History of Kansas City

The founding of present-day Kansas City, Missouri, begins in the early 1700’s as French fur traders begin traveling up the Missouri river from St. Louis. These traders are in search of new opportunities, and a new market.

In 1804, Meriweather Lewis and William Clark travel to the meeting point of the Missouri and Kansas Rivers. They camp for three days and map the area that will eventually become Kansas City calling it “a fine place for a fort.”

In 1821, Missouri becomes a state. That same year, 24-year-old François Gesseau Chouteau sets up the first permanent fort in what is now the northern industrial district. He refers to the fort as “the Village Kansa,” after the natives who inhabit the area. Soon trappers, scouts, traders, and farmers begin to populate the surrounding area.

In 1833, the Westport Landing is established by John Calvin McCoy, who many consider the “father of Kansas City.” Westport serves as the head point of the California, Santa Fe, and Oregon Trails.

In 1838, McCoy and Chouteau along with other merchants purchase the 271 acres surrounding the Westport Landing for $4,220. This group calls themselves the “Town of Kansas Company.” Other names for the town such as Port Fonda, Rabbitville and Possum Trot are all rejected. Following Chouteau’s death in 1839, the area outside of Westport is renamed the Town of Kansas.

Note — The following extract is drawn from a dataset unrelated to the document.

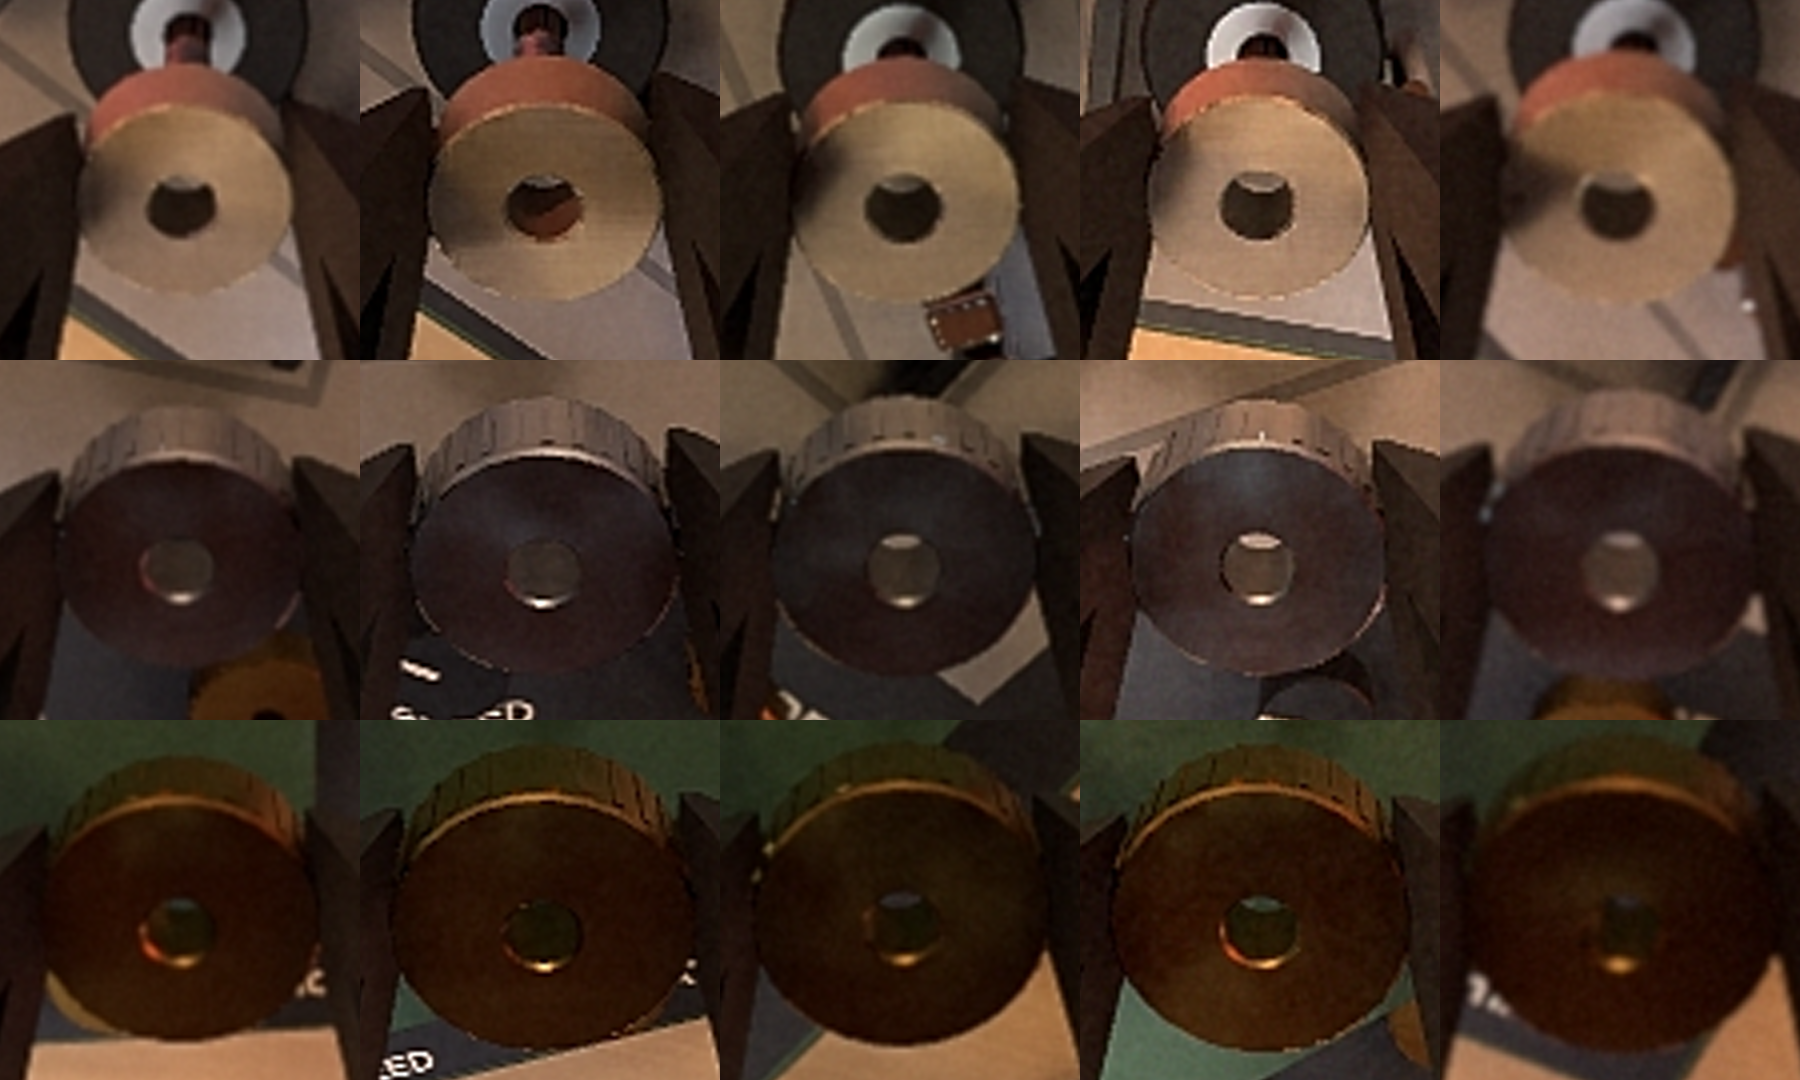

On March 28, 1853, Missouri officially incorporates the “City of Kansas.” During the first municipal election there are 67 voters from an estimated population of 2,500. William S. Gregory becomes the first mayor but resigns within 10 months when it is discovered that the mayor must live in the city.

In 1865, the Missouri Pacific railroad reaches the City of Kansas.  Soon after, the City of Kansas wins a bid over Leavenworth, Kansas, for the Hannibal & St. Joseph Railroad bridge over the Missouri River. The bridge opens in 1869, and the city’s population will quadruple over the next fifty years.9.  

In 1889 the population is approximately 130,000. The city adopts a new charter  changing its name to Kansas City. Although the city will continue to grow, Kansas City is officially born.